The economic development agency hadn't ordered it. Nobody notified her office it would be receiving the equipment.

So she called UPS and shipped the router back to the state Office of Technology in Charleston.

"We didn't need it," Wolfe said of the $22,600 device, which the state purchased with federal stimulus funds. "It's much bigger than anything we need."

Days later, the router showed up again at Region 6's office. State officials had sent it back. They told Wolfe that the regional planning council needed the router -- that the agency must use it.

"It's now in the hallway under a table covered with papers," Wolfe said. "I have a $22,000 router that's collecting dust."

The Region 6 Council's stimulus-funded router isn't the only one collecting dust.

West Virginia has spent more than $450,000 from a $126.3 million federal stimulus grant to purchase routers and lay fiber to 10 of the state's 11 regional planning offices. However, not a single regional agency has opted to use the routers or connect to the fiber, according to planning council executives.

"Everybody's got them sitting off to the side," Wolfe said. "We don't know what to do with them. We never asked for them."

 

'It was something we couldn't use'

Nobody from the state asked whether the regional planning councils wanted fiber-optic Internet connections. Nobody picked up the telephone and gave the councils a call, agency officials said.

"It was something we couldn't use," said Jim Hall, executive director of the Region 6 Council in Fairmont. "We didn't want to be responsible for such an expensive piece of equipment."

Nonetheless, the state shipped routers to 10 of West Virginia's 11 planning councils. So far, Frontier has installed high-speed fiber-optic cable to six planning council offices, with plans to run fiber to the remaining four agencies by the end of the year.

The state's website for tracking the federal stimulus project lists the six regional planning councils as "100 percent complete."

"I'm not aware of any councils that are using the fiber," said Jim Mylott, executive director of the West Virginia Association of Regional Planning and Development Councils.

Planning council administrators said their agencies now pay $80 to $100 per month for broadband DSL service. They said the fiber connection could cost twice that -- or more. Additionally, the agencies can't afford to pay someone to install the routers, the administrators said.

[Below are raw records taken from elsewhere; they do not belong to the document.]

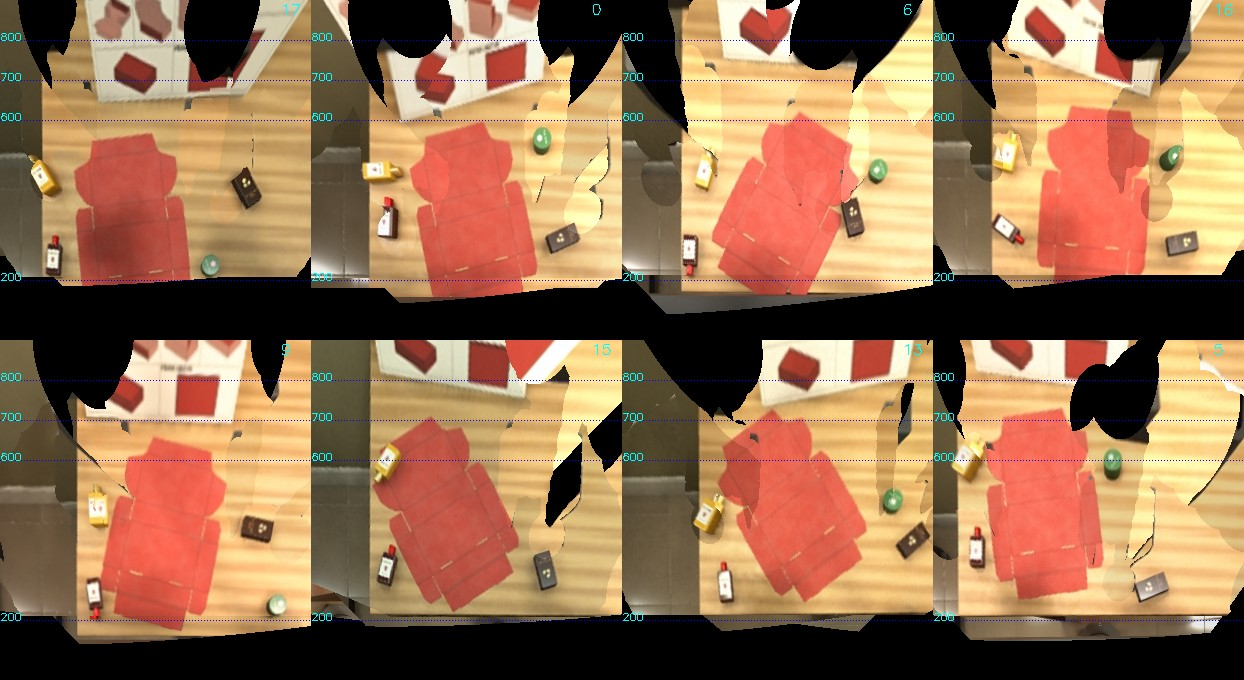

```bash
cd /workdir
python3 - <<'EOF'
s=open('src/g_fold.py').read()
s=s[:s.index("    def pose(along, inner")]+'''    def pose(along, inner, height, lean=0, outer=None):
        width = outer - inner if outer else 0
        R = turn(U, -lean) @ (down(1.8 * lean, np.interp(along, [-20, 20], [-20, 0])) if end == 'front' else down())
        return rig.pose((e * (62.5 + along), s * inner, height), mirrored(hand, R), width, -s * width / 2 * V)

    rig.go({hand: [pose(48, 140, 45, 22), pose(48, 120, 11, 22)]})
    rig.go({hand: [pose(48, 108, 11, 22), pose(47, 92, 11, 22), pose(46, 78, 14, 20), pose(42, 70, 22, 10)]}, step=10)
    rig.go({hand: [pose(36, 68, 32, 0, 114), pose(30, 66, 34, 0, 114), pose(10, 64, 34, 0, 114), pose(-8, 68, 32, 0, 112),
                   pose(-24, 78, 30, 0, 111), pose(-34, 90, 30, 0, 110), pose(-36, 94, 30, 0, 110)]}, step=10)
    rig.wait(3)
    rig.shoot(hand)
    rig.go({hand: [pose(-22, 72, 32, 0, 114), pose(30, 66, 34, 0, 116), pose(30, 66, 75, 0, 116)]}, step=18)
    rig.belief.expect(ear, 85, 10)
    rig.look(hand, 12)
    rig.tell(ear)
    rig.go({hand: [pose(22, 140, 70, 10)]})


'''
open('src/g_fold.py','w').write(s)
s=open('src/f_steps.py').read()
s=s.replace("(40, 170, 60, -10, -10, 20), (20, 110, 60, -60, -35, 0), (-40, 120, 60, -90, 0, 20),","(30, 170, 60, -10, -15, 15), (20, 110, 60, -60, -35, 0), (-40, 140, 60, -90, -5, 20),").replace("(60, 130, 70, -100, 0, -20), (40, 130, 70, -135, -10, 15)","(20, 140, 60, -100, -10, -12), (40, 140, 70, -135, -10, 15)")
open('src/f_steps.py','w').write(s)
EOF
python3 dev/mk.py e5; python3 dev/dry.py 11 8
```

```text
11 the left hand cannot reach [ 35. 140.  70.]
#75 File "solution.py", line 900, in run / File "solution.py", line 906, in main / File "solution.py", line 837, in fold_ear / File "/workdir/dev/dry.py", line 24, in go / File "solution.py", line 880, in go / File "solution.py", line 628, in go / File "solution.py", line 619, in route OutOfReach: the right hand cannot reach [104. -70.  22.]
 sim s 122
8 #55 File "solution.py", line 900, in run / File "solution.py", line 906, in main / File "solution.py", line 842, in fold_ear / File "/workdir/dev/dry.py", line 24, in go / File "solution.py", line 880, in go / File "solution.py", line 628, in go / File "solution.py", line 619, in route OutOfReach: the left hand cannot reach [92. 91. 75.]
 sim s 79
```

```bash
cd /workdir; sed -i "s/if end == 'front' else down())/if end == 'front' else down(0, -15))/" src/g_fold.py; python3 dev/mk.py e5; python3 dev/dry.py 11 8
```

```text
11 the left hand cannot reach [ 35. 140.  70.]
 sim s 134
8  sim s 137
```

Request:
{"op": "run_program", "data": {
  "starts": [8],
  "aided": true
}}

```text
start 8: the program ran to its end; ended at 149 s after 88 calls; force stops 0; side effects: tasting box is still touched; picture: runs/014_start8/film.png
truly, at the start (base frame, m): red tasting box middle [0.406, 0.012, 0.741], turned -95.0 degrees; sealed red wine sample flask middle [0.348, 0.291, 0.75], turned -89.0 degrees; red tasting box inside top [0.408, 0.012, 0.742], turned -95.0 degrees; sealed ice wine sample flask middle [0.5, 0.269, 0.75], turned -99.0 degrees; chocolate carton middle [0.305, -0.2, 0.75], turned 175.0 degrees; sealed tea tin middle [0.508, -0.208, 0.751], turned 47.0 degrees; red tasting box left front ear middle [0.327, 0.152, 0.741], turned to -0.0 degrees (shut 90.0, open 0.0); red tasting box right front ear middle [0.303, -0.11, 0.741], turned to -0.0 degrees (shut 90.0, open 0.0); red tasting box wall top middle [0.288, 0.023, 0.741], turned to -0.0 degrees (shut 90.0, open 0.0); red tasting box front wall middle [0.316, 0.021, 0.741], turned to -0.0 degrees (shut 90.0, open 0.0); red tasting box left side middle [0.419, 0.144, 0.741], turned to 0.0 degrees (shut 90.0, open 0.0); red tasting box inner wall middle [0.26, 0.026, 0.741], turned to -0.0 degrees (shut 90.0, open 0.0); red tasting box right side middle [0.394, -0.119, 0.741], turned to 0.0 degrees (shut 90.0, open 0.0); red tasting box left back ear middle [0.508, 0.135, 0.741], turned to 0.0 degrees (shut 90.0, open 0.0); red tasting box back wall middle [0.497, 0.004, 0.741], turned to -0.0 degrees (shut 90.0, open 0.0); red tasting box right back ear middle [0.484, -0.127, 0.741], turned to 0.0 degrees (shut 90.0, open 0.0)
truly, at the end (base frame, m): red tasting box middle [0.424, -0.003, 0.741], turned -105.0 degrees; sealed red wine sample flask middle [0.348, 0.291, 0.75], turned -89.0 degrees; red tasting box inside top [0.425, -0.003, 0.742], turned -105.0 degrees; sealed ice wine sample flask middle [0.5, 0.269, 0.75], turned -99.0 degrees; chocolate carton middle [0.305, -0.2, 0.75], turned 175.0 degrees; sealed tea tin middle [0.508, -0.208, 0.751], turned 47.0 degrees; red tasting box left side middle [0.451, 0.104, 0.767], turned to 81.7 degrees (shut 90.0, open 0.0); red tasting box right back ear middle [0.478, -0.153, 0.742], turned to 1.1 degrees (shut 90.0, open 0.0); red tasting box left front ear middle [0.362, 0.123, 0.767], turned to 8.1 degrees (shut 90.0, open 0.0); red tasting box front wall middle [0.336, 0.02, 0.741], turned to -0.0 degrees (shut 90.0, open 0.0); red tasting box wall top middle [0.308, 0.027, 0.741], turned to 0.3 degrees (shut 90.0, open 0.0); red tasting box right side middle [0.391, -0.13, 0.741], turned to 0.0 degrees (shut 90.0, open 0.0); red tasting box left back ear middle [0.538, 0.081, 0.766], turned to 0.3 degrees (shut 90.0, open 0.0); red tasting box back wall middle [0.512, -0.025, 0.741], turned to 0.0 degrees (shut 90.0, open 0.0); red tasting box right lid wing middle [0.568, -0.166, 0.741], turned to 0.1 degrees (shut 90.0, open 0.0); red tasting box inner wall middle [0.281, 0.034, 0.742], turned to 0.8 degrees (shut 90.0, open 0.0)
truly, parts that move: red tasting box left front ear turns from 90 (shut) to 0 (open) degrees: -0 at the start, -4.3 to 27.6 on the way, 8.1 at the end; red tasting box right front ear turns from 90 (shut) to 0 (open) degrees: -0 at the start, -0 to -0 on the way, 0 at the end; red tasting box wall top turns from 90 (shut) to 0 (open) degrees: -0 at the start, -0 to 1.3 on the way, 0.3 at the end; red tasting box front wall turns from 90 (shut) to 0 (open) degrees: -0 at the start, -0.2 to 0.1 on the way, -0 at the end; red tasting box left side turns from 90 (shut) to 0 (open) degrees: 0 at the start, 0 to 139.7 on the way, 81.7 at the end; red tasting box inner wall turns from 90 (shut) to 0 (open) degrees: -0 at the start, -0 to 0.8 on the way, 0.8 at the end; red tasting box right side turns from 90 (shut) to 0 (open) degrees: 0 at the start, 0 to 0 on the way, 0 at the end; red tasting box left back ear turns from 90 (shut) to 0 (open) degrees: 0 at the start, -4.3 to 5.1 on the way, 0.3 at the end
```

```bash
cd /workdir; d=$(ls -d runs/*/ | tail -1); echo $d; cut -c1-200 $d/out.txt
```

The council executives said their existing Internet service works just fine. Most regional planning councils have eight or fewer employees.

"We told [the Office of Technology] we're just a small office," Hall recalled. "This router was too big for our office, so we sent it back."

The Gazette-Mail has reported that the "enterprise-class" routers were designed to serve a minimum of 500 users or Internet connections, up to tens of thousands of users.

"We thought someone else maybe could make better use of it," Hall said. "Maybe a university or some place like that."

At the Region 5 Council office in Parkersburg, two engineers from the Office of Technology stopped by the agency to inspect the unused router and fiber connection earlier this year, said Mylott, who also serves as the agency's director. They left without installing the router.

"We're still waiting for them to hook it up," Mylott said. "This is a major project. I figure we're not at the top of the list."

In 2010, West Virginia was awarded a $126.3 million federal stimulus grant to expand high-speed Internet across the state. The planning councils are among 1,064 public facilities receiving routers and fiber. The state purchased routers for each site - at a total cost of $24 million.

Later this year, the state will start sending technicians to agencies that can't afford to install the routers on their own, said West Virginia homeland security chief Jimmy Gianato, who heads the $126.3 million project.

The state purchased the routers two years ago -- in July 2010.

"A lot of these agencies don't have [information technology] staff," Gianato said last week. "We're going to make sure we get out there to get the routers programmed and everything running. We're going to reach out to help these folks."